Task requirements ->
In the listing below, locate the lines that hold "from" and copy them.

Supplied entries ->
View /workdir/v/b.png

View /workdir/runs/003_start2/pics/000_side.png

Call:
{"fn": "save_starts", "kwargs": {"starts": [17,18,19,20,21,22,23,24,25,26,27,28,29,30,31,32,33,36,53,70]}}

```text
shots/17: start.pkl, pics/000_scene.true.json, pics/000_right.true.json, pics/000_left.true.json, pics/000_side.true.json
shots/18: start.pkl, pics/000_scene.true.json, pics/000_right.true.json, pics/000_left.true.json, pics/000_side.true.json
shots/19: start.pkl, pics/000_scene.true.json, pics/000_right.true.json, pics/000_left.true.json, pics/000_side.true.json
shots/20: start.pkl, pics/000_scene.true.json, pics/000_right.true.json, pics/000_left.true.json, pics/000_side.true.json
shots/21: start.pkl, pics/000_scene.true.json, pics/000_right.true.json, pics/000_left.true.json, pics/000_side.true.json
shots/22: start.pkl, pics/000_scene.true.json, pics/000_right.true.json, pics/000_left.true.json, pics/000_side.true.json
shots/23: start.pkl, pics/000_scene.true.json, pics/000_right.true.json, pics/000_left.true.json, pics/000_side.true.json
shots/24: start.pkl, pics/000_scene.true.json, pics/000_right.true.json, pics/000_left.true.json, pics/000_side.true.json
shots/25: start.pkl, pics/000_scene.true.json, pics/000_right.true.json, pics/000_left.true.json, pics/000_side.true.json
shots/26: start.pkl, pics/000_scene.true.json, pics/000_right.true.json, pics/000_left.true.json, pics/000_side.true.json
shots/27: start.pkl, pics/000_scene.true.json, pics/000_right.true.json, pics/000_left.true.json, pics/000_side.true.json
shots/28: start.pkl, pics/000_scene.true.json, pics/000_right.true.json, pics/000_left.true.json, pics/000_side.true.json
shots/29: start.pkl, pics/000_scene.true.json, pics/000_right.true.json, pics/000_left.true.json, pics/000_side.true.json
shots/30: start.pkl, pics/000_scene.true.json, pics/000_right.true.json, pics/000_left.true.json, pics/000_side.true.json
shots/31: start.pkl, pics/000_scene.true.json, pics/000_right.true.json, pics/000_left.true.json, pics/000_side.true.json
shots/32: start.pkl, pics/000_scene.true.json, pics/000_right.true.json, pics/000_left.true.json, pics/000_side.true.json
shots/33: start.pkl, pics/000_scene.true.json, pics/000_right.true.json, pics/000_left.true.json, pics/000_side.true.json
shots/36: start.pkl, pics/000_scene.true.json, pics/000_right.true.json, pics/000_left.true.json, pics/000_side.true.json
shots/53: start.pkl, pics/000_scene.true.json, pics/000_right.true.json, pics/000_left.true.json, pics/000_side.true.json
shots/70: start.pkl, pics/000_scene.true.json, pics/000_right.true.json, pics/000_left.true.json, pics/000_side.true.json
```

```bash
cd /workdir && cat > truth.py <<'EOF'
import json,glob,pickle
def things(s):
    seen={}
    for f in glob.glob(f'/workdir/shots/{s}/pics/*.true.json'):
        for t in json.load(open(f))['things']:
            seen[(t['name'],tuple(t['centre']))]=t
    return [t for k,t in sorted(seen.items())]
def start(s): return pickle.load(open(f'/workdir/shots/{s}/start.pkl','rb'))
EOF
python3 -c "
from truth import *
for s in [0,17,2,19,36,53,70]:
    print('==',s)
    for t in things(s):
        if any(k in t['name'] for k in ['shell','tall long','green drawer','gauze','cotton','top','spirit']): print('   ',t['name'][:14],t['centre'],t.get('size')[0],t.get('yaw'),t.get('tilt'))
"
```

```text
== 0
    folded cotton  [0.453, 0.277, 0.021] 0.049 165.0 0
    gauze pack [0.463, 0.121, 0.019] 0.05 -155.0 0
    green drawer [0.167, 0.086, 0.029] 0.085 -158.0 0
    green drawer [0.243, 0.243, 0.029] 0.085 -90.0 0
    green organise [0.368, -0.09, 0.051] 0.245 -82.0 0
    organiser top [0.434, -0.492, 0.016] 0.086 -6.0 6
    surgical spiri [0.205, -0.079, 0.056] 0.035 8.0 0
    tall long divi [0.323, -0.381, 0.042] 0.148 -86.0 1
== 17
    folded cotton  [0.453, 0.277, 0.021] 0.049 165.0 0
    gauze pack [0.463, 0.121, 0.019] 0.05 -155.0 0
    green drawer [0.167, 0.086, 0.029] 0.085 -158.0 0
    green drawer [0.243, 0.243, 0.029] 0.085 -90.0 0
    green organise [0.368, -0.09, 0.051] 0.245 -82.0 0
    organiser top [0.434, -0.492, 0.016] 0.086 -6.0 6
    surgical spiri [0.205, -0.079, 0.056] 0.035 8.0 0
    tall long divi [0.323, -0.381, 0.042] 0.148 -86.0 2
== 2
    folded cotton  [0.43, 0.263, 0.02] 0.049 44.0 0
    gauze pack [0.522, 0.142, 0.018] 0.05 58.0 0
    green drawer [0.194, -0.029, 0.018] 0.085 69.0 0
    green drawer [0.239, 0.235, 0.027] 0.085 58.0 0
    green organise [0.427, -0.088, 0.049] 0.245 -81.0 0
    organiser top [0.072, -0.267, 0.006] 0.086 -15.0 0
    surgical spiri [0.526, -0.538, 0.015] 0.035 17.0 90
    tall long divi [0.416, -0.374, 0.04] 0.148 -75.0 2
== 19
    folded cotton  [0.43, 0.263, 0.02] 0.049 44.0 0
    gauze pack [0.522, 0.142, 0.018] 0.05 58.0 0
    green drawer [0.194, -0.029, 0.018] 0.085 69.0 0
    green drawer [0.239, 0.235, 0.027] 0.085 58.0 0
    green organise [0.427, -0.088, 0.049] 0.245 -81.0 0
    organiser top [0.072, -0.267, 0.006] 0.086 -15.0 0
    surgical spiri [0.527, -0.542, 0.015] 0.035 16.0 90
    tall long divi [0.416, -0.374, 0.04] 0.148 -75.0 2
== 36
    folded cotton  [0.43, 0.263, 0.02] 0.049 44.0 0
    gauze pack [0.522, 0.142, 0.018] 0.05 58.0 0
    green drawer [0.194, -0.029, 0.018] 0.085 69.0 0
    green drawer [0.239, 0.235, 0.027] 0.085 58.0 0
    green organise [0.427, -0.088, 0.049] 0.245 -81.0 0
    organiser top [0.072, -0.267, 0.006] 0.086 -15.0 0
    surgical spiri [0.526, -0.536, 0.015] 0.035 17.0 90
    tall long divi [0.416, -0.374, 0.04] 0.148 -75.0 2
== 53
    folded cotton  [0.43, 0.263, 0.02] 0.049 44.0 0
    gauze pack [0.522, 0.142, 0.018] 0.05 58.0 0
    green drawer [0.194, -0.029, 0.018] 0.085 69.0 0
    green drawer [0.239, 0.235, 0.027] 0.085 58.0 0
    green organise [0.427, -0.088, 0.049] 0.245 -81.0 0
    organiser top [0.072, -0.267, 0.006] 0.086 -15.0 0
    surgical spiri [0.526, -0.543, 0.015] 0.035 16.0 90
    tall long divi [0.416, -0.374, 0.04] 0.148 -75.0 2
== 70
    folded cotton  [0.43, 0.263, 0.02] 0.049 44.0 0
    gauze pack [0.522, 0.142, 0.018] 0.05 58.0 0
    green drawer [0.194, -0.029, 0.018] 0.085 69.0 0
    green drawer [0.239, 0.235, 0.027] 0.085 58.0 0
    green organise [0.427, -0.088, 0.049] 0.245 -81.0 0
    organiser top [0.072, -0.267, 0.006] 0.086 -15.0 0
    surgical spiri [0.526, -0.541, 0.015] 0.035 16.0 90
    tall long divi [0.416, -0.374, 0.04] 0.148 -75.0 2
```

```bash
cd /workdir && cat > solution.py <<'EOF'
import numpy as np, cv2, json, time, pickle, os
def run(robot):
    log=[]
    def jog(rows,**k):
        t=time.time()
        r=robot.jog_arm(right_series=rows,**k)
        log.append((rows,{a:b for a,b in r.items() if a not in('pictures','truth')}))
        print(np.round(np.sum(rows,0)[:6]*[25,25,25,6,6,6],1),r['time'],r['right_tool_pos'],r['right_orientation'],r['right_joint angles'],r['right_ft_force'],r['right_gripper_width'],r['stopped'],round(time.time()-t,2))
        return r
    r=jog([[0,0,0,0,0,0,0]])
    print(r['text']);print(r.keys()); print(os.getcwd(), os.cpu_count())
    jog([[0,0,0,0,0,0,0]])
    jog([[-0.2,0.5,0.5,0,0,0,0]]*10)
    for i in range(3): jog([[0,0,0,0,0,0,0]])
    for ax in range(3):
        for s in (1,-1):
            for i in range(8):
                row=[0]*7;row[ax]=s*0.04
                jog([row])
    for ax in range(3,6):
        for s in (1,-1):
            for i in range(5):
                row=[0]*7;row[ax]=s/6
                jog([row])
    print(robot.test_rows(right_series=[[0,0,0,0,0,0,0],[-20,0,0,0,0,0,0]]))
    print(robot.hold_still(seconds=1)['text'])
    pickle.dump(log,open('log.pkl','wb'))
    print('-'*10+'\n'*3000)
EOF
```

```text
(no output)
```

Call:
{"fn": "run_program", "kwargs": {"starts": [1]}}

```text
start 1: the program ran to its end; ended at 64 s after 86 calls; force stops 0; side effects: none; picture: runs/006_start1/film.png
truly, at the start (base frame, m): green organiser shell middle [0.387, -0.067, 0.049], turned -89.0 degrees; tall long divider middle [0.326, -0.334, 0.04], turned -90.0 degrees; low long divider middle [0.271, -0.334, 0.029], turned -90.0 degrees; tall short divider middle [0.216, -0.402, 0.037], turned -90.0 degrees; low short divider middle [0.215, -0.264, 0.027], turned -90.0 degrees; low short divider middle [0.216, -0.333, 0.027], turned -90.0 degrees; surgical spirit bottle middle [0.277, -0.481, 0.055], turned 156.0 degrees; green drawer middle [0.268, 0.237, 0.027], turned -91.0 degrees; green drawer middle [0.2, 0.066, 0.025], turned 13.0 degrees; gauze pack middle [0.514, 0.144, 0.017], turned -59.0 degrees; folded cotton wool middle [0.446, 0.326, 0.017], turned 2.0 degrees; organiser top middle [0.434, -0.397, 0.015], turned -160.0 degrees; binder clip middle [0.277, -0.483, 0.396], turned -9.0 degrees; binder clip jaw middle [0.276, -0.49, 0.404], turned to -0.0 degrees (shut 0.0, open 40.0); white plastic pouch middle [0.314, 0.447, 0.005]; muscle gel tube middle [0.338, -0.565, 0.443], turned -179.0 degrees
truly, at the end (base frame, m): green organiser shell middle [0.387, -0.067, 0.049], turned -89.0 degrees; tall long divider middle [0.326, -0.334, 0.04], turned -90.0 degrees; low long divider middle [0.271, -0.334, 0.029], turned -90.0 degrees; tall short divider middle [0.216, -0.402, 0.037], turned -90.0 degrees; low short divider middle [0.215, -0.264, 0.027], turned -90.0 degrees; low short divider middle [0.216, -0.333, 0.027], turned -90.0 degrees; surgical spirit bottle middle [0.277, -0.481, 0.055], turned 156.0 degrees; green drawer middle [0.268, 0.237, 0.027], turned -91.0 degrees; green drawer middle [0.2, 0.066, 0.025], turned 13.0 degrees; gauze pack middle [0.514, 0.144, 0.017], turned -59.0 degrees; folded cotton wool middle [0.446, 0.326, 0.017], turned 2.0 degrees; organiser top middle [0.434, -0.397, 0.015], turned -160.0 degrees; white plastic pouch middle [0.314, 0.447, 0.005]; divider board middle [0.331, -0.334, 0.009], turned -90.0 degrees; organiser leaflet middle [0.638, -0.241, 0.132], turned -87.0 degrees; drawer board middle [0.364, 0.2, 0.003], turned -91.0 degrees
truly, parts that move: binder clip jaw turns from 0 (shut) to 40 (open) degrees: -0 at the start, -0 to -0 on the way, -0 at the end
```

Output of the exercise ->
from truth import *
truly, parts that move: binder clip jaw turns from 0 (shut) to 40 (open) degrees: -0 at the start, -0 to -0 on the way, -0 at the end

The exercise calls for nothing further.